That didn’t stop Phillips from branching out a little bit.

He collected some earlier works by Delacroix and Ingres, who he thought influenced his beloved modernists. In later years, he bought works by Thomas Eakins, Georgia O’Keefe, and Edward Hopper.

Upon his death, Duncan bequeathed $3 million to carry on the legacy of the museum.

The Phillips Collection is spread out over three floors in two brick-clad Georgian Revival buildings — the museum space and the former house of Duncan Phillips. The latter now also houses the museum’s administrative offices.

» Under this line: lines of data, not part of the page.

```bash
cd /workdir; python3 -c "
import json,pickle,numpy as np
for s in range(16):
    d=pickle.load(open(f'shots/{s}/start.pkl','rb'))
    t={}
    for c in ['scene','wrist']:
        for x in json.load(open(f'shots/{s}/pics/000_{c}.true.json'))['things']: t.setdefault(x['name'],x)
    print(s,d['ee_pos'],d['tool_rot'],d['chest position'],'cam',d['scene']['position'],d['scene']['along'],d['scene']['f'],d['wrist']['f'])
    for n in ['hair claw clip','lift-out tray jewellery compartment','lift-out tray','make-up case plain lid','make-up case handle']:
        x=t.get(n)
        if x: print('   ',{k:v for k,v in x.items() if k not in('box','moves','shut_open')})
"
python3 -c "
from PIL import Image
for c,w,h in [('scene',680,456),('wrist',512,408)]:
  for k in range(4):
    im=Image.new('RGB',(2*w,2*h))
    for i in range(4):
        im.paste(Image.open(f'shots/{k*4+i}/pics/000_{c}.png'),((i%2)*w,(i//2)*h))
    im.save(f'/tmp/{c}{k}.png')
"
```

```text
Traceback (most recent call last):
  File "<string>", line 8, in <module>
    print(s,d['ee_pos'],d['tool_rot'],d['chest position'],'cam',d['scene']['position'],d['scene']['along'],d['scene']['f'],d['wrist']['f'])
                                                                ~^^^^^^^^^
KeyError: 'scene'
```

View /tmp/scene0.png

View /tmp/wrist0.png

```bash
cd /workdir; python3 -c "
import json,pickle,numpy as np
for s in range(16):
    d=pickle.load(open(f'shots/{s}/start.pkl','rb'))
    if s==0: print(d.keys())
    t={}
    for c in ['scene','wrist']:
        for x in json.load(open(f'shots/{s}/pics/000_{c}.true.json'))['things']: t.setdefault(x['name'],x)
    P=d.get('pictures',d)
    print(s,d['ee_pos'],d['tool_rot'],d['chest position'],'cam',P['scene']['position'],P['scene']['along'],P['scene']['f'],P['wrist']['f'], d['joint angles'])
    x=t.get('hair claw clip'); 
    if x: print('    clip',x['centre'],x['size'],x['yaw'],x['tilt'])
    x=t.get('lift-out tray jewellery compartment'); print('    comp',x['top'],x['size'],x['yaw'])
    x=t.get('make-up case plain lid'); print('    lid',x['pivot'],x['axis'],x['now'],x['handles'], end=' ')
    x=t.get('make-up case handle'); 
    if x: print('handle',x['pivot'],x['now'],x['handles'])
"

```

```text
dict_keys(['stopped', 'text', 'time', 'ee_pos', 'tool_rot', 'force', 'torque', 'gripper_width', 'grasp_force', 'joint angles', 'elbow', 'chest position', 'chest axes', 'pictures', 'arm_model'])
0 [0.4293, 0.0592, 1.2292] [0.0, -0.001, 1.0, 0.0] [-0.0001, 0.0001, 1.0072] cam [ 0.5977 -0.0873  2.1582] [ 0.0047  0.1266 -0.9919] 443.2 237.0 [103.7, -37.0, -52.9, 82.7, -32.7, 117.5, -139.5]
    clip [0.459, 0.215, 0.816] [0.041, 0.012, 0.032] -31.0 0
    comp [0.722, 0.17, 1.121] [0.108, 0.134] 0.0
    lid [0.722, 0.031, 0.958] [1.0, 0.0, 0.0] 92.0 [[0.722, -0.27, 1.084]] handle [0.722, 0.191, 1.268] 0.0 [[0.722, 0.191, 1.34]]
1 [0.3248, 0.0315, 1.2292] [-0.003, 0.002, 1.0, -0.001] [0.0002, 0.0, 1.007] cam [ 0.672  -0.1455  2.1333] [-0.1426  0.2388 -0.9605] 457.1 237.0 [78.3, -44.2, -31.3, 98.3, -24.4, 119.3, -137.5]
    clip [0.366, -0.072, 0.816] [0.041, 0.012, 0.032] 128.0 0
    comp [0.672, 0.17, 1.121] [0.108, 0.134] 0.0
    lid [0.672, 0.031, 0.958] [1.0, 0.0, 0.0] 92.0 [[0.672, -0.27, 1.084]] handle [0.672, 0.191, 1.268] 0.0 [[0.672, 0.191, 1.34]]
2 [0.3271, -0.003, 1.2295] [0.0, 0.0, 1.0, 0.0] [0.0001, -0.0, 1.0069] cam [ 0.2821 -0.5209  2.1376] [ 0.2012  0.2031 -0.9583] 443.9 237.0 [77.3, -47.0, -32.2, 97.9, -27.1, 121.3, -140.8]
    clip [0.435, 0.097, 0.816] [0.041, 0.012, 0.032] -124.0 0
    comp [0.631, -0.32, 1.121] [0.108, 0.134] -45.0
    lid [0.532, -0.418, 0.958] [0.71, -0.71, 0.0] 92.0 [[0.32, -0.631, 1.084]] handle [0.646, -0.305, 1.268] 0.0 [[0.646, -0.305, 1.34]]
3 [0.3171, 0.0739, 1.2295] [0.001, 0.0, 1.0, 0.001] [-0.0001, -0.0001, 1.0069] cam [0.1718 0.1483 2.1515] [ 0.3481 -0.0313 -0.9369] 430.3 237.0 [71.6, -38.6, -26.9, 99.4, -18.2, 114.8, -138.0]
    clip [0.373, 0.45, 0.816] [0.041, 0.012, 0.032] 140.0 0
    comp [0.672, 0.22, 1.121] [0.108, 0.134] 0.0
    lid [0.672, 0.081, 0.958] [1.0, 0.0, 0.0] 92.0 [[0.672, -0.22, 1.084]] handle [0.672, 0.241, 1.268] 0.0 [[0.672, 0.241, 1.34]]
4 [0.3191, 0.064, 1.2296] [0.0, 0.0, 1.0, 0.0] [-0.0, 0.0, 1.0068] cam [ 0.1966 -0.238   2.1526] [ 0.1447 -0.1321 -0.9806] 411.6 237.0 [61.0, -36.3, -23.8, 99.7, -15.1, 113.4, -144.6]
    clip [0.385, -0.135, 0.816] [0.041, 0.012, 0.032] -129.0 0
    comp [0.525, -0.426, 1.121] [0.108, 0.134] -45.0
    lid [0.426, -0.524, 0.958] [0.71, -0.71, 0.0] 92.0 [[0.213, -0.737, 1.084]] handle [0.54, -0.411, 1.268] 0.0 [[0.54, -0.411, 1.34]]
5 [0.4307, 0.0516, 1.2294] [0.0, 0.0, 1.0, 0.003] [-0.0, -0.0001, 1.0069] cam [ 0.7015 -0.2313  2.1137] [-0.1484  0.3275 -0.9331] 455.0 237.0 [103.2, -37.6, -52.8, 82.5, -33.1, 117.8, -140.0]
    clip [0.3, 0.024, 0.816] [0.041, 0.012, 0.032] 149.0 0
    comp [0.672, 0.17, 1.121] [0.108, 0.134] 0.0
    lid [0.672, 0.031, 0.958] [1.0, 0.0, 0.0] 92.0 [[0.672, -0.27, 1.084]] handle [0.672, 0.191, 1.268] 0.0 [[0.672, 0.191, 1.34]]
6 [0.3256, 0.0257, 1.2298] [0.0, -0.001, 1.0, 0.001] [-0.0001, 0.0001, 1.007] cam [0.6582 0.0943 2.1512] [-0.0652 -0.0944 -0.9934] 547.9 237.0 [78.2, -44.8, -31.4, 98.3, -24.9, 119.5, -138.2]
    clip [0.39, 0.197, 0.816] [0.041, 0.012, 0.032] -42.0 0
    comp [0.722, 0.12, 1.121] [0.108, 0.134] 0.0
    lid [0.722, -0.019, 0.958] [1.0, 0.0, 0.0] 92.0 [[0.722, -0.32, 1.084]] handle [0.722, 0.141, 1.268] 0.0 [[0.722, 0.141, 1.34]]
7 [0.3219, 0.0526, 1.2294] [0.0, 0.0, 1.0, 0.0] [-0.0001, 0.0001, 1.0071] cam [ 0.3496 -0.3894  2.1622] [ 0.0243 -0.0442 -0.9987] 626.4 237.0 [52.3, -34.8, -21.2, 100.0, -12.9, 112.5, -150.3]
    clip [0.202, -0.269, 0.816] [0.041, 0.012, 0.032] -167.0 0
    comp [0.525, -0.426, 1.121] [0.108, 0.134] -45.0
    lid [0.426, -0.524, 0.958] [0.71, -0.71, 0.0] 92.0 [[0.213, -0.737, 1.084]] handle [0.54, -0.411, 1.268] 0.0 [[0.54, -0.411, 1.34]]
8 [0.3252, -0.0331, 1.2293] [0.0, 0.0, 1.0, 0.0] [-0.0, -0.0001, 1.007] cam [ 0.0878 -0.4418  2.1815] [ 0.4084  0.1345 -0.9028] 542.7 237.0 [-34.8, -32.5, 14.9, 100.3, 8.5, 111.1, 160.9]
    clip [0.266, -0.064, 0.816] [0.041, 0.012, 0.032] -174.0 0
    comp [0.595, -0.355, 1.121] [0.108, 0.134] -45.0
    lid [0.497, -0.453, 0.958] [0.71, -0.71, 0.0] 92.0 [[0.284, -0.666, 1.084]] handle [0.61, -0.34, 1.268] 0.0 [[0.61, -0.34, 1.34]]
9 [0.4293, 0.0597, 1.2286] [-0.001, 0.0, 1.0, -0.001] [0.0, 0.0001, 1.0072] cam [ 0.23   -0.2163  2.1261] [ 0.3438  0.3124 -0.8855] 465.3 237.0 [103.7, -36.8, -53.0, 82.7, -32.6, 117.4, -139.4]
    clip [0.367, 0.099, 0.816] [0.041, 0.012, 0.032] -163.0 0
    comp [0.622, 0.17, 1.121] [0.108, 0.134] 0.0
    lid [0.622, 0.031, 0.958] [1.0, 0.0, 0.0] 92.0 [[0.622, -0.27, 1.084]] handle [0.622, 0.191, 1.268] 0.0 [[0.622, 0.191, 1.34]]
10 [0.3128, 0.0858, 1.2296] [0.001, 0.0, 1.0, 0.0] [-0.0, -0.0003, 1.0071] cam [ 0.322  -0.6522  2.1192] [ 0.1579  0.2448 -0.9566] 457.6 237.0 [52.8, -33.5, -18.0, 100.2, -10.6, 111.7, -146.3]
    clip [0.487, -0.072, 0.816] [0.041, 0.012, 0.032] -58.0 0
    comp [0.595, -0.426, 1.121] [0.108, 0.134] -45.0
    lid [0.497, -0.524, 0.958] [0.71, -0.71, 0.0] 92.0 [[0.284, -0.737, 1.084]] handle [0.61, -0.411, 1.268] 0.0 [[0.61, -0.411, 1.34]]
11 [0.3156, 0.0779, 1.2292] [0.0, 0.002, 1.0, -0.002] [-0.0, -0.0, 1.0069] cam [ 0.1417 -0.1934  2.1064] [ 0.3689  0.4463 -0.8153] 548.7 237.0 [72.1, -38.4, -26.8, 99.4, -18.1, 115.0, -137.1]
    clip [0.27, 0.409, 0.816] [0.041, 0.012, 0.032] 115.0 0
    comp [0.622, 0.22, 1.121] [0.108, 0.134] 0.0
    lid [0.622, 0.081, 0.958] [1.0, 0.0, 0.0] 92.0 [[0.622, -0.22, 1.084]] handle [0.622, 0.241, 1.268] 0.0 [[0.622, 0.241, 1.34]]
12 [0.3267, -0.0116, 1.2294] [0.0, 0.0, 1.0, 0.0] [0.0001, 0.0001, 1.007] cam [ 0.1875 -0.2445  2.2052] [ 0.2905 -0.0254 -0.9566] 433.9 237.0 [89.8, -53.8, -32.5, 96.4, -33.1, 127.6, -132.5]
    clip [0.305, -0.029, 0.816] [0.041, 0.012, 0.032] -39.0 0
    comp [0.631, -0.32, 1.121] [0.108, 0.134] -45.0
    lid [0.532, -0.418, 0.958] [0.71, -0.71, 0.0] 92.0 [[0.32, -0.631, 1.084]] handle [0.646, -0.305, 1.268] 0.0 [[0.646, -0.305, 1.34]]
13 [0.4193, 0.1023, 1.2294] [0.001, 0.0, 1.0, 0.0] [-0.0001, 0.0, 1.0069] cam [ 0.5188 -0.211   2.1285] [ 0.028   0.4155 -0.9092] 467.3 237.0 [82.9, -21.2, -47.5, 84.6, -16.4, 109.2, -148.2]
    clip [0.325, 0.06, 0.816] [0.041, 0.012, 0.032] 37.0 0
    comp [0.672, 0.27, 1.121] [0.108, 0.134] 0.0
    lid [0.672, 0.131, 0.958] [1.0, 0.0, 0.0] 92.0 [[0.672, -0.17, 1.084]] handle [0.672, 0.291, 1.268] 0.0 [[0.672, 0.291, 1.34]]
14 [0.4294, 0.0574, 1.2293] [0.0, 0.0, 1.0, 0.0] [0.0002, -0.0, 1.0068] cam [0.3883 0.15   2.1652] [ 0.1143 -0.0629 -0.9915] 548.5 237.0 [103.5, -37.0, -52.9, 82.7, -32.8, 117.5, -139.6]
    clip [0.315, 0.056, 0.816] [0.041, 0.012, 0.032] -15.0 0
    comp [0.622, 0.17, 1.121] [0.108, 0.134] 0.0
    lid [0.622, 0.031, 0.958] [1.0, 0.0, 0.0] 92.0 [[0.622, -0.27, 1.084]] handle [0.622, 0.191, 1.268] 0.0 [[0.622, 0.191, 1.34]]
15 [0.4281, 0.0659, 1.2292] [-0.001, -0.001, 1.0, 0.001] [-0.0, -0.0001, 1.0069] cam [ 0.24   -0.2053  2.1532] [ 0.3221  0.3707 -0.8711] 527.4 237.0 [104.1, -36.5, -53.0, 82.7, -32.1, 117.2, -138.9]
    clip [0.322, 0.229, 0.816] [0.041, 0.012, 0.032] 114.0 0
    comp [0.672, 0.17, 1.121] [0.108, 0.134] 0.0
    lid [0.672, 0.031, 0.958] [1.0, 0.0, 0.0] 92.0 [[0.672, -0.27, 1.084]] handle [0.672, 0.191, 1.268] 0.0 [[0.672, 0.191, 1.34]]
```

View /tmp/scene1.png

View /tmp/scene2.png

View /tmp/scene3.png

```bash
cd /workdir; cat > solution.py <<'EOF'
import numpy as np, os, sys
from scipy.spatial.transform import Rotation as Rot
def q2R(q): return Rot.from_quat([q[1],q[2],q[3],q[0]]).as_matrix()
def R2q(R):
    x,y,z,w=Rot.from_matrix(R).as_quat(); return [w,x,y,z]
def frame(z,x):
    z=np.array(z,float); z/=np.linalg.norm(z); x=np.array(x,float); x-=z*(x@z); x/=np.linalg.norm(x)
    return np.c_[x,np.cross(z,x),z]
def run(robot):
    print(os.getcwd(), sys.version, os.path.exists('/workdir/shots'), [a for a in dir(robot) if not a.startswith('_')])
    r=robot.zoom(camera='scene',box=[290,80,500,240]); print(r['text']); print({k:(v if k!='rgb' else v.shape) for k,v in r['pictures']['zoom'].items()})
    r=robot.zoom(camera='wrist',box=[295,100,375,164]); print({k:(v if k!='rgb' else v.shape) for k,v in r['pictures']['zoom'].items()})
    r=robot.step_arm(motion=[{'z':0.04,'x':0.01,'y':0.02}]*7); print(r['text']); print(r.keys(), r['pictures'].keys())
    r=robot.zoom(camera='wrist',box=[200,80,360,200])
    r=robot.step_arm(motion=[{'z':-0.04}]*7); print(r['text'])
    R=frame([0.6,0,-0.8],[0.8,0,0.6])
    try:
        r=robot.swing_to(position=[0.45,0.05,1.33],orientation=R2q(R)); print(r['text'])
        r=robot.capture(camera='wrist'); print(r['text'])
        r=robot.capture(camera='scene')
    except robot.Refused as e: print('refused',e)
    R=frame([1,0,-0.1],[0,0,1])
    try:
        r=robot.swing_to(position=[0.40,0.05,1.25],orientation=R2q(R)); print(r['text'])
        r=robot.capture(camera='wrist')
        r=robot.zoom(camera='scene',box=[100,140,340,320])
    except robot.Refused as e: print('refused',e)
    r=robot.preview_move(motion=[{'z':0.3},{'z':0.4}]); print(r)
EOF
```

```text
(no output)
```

The permanent collection contains over 6,000 works of modern art, with an emphasis on American artists.

There is an incredible cache of Post-Impressionism, with works by Pierre Bonnard, Edouard Vuillard, and Paul Cezanne. There are two Vincent Van Gogh’s!

You’ll find pieces by all the most famous modern luminaries — Picasso, Kandinsky, de Kooning, Georgia O’Keefe, Joan Miro, John Marin, Mark Rothko, Arthur Dove, and Piet Mondrian.

painting by Joseph Kainen, Only in Darkness, 1955
Joseph Kainen, Only in Darkness, 1955

Unlike other small museums, the Phillips is not doctrinaire. It does not suffer from restrictions preventing the art from being loaned or moved in any way.

The museum also collects new works to integrate into the existing collection, keeping its collection fresh.

The Phillips also puts on some fantastic temporary exhibitions. When I was last there, I saw an excellent exhibition on Italian Impressionist painter Giuseppe De Nittis.

There were also some beautiful works on loan by Edgar Degas and Edouard Manet, who were major influrences on De Nittis. The exhibition was so popular that the catalogue was sold out.

You can pick up a map as you enter the museum. I think it’s best to begin your visit on the third floor where you’ll find the temporary exhibition.

Explore that (if it interests you). Then cross over the bridge, which features beautiful Art Deco-inspired stained glass by Newish Durrett, over to the Phillips House. It was built in 1897 and you can visit two floors.

The red brick house is itself quite handsome. Inside, there are parquet floors, ornate carved stucco ceilings, wood paneling, stained glass, and a plethora of fireplaces.

It’s been renovated to improve the gallery spaces, with light filtering windows, central AC, etc.

Music Room
Music Room

The Music Room is the most grand space. The house also displays much of the collection throughout its rooms.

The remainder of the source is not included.